Tuesday, December 04, 2007

December 4

Just before 5:00 a.m. on this date in 1969, more than a dozen Chicago police officers stormed a house on the city’s west side; among their targets was a young community activist and Black Panther Party member named Fred Hampton, whom one of the officers proceeded to kill with a pair of point-blank shots to the back of his head.

During the years leading up to his death, Hampton had migrated from the NAACP -- through which he worked as a youth organizer -- to the Black Panthers, a revolutionary Marxist party whose Illinois chapter Hampton helped found. Although Hampton, like most members of the BPP, believed in the inevitability of socialist revolution, he spent most of his time developing social welfare programs like the Breakfast For Children, which offered free meals to kids in Chicago’s poorest neighborhoods. And while the Panthers prepared for the international proletarian struggle by arming themselves, they did so while living within the realm of Mayor Richard J. Daley, a genuine thug whose police enforced an Alabama-style racial apartheid.

Not surprisingly, relations between the city’s police and black community were less than warm. Skirmishes between the CPD and the Black Panthers -- most of them provoked by the former -- had become routine during the second half of 1969; with the encouragement of the FBI, which regarded the Black Panthers as a grave domestic threat, the Chicago police sought to completely uproot the organization. Hampton, who quite probably had been drugged the night before his death by an FBI informant named William O’Neill, did not wake up when the special operations unit burst in to the apartment, nor did he stir when his friend and fellow Panther Mark Clark was shot and killed in the living room. Even several bullet wounds to the shoulder -- all fired by the Chicago police -- were insufficient to get Fred Hampton out of bed.

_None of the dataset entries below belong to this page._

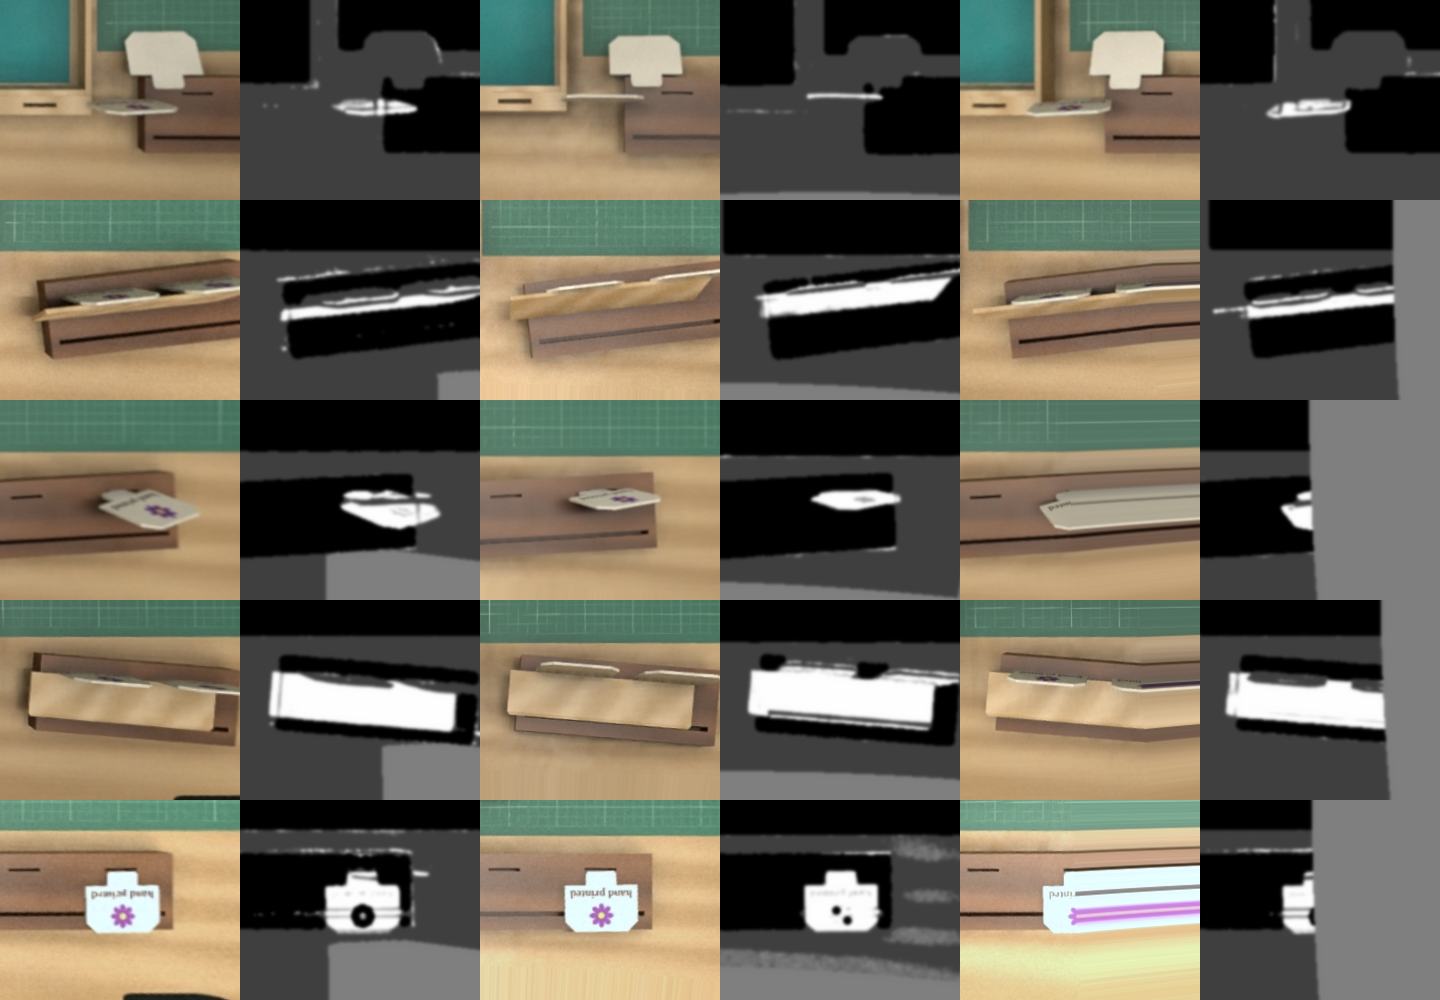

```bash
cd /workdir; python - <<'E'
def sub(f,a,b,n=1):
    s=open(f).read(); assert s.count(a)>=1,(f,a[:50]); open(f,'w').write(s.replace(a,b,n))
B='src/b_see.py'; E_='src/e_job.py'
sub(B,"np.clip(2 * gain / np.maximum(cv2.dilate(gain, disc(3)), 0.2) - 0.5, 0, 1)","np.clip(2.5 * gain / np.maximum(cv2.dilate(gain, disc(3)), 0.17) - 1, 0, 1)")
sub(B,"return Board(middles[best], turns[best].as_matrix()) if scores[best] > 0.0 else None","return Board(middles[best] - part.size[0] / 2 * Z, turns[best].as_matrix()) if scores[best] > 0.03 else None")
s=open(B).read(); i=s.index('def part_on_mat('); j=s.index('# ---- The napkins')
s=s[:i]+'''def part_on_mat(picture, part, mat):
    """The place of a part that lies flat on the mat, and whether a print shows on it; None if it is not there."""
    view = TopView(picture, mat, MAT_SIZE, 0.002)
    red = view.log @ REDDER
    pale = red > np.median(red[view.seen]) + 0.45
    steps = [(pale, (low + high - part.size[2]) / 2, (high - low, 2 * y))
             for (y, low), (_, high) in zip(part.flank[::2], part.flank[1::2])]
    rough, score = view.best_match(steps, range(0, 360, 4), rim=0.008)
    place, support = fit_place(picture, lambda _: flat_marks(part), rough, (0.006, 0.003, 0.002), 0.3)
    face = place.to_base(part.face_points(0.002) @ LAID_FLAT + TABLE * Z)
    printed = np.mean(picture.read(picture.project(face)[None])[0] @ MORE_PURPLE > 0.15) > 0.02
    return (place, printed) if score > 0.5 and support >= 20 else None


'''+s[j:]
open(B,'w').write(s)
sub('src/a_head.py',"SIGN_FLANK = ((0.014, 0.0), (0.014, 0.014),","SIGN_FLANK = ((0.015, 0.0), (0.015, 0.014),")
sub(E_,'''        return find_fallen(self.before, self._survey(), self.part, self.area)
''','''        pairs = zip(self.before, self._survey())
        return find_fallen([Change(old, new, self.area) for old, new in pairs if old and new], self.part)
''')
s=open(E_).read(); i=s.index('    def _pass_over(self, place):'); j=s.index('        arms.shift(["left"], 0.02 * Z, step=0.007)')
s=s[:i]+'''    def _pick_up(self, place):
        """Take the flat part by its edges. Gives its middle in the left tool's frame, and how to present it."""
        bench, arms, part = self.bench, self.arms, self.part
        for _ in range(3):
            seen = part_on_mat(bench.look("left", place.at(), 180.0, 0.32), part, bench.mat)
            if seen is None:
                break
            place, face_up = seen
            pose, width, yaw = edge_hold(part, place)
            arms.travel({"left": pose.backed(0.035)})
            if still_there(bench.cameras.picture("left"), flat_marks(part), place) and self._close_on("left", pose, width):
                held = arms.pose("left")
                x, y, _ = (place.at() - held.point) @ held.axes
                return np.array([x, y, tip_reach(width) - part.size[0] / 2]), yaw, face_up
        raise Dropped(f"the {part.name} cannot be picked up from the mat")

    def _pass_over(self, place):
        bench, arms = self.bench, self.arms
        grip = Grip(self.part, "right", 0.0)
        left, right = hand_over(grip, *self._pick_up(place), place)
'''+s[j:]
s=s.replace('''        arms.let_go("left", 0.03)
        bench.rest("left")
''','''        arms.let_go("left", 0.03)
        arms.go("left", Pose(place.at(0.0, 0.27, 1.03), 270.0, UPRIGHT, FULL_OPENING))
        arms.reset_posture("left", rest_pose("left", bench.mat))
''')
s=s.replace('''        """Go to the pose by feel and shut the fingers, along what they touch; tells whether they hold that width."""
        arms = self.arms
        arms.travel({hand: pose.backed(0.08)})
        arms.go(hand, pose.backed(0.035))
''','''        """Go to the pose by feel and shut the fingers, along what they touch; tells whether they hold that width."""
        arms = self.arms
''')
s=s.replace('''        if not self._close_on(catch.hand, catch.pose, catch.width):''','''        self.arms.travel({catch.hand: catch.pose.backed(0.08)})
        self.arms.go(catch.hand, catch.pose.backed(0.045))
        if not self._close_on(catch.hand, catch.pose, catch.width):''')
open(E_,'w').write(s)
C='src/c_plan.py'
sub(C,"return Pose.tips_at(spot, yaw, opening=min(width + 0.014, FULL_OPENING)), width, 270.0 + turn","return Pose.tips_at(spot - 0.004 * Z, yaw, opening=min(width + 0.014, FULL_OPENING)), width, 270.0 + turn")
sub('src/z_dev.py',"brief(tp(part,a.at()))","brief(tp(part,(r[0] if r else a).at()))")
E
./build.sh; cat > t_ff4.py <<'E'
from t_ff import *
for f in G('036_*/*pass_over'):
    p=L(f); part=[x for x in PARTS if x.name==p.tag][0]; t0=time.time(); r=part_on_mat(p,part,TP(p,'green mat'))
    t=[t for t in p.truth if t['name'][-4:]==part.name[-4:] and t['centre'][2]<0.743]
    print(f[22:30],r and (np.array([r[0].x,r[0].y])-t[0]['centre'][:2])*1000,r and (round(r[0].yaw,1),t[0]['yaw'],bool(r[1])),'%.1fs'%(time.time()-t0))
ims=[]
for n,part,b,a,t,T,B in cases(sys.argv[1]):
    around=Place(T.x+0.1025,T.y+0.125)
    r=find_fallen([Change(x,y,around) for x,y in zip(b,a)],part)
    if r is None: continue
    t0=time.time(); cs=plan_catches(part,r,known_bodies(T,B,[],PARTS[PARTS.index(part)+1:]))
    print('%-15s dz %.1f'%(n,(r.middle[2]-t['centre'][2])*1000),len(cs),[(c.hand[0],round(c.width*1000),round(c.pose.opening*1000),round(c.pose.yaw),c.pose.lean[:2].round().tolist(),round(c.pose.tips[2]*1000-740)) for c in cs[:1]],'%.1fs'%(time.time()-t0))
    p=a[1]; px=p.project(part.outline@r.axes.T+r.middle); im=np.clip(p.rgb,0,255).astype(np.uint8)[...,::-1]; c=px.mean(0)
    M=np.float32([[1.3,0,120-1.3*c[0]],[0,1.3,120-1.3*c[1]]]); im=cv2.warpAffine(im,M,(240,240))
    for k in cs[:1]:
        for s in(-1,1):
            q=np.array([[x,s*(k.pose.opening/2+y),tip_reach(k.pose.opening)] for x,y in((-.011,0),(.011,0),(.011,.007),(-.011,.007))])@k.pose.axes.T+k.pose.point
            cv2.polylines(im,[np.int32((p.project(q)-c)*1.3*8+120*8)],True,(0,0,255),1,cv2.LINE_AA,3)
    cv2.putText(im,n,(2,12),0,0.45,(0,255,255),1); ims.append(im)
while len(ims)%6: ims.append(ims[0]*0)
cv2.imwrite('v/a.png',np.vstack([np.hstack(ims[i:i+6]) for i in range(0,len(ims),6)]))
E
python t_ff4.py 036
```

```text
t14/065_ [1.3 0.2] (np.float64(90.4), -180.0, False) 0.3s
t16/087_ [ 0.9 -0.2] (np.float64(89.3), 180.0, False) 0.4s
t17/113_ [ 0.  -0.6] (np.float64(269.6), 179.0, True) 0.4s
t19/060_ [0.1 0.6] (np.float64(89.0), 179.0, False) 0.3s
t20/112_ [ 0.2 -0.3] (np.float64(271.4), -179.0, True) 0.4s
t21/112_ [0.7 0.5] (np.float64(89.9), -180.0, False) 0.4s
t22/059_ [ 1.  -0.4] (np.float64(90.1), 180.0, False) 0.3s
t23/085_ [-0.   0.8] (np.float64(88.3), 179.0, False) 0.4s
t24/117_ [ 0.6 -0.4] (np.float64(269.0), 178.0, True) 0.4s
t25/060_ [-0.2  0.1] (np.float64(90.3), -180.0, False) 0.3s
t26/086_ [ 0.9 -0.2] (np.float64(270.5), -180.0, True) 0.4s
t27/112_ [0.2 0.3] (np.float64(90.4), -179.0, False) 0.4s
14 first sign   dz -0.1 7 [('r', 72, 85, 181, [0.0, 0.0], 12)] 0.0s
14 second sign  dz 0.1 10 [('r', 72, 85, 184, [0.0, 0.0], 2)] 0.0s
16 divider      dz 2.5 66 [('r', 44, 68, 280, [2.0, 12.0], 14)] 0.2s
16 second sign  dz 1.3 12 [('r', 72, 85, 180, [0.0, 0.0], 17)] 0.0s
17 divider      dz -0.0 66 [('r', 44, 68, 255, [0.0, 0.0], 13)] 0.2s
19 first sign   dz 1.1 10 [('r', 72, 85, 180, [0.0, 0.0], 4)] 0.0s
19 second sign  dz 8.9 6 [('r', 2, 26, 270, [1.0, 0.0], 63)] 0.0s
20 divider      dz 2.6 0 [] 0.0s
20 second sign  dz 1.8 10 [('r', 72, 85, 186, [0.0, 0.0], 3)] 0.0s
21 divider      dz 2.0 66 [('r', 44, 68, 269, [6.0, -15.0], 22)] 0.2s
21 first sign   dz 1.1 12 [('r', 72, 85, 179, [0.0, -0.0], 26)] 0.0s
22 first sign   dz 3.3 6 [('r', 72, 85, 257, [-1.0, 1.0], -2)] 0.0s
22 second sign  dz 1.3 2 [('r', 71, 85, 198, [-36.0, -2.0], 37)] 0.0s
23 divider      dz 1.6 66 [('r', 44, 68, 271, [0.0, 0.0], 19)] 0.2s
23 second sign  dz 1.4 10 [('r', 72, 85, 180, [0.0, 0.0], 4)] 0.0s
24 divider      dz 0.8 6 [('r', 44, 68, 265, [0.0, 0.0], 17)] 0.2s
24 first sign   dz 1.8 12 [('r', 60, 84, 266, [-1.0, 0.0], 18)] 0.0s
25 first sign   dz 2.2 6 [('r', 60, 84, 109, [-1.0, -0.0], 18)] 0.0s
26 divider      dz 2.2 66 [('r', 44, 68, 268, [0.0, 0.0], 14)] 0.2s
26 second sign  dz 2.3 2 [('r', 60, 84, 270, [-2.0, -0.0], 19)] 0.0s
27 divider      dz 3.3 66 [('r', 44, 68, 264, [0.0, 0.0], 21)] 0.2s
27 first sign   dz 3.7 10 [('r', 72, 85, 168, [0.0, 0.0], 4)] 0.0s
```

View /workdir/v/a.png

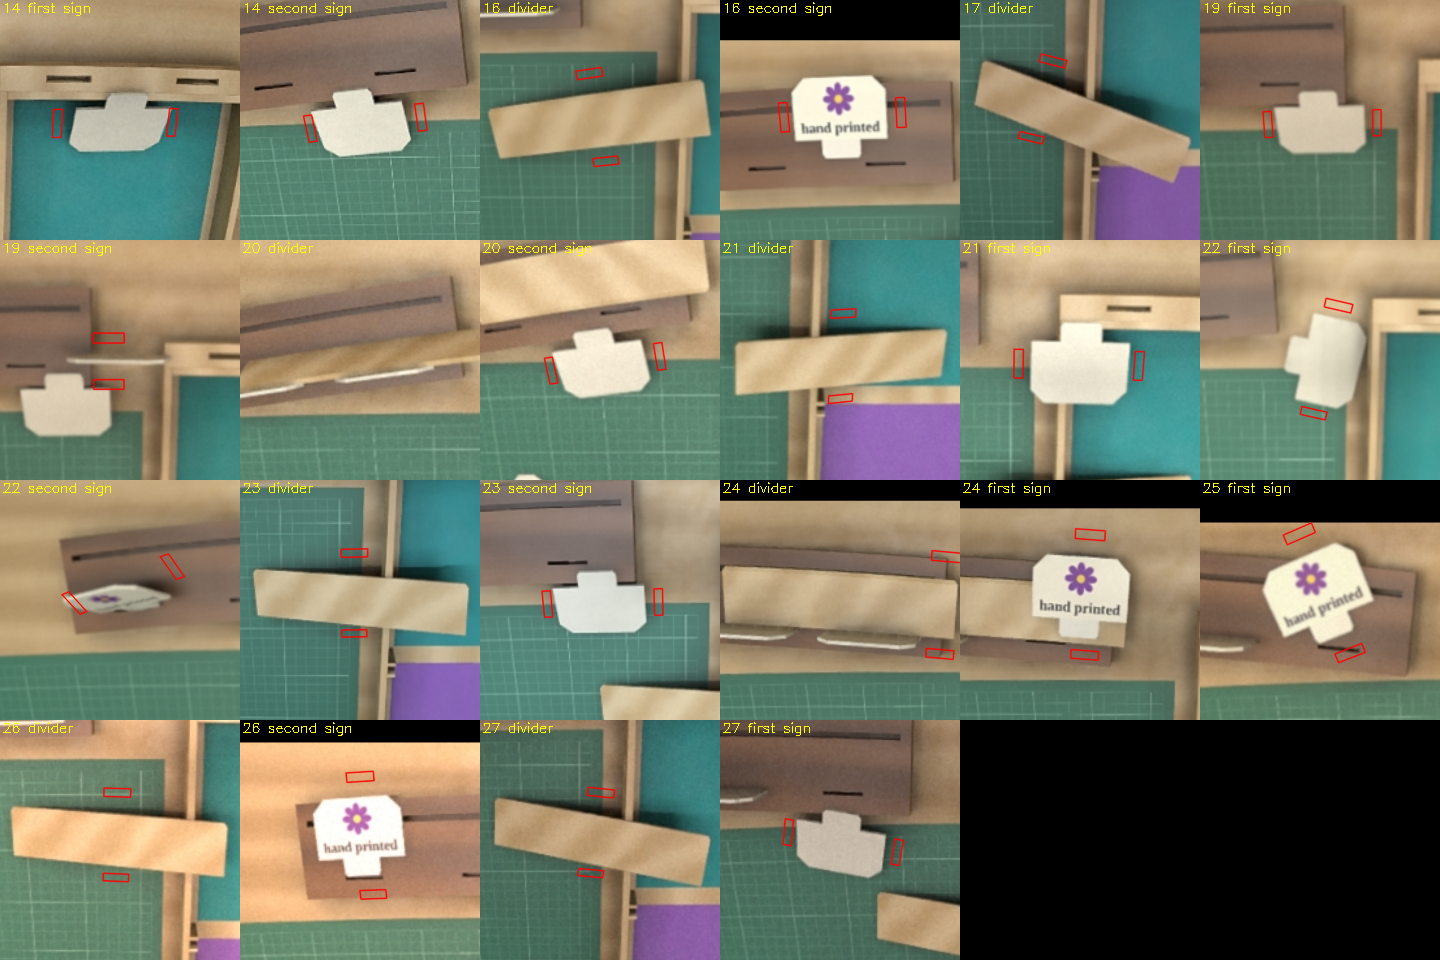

The Chicago police initially claimed that Hampton had been killed in the confusion caused by an intense, 10-minute gun battle between the police and the handful of black revolutionaries sleeping in Hampton’s apartment. As it turned out, only a single shotgun blast -- fired from Mark Clark’s gun as he died -- came from any of the Panthers or their friends. No one was ever charged in the killing of Hampton, though civil suits brought by the families of Hampton and Clark were eventually settled out of court.

Hampton, one of the most gifted community organizers of his generation, was only 21 when he died. Aside from the false claim that a sleeping Hampton and his colleagues had initiated a gun battle, no specific reasons were ever cited for the raid.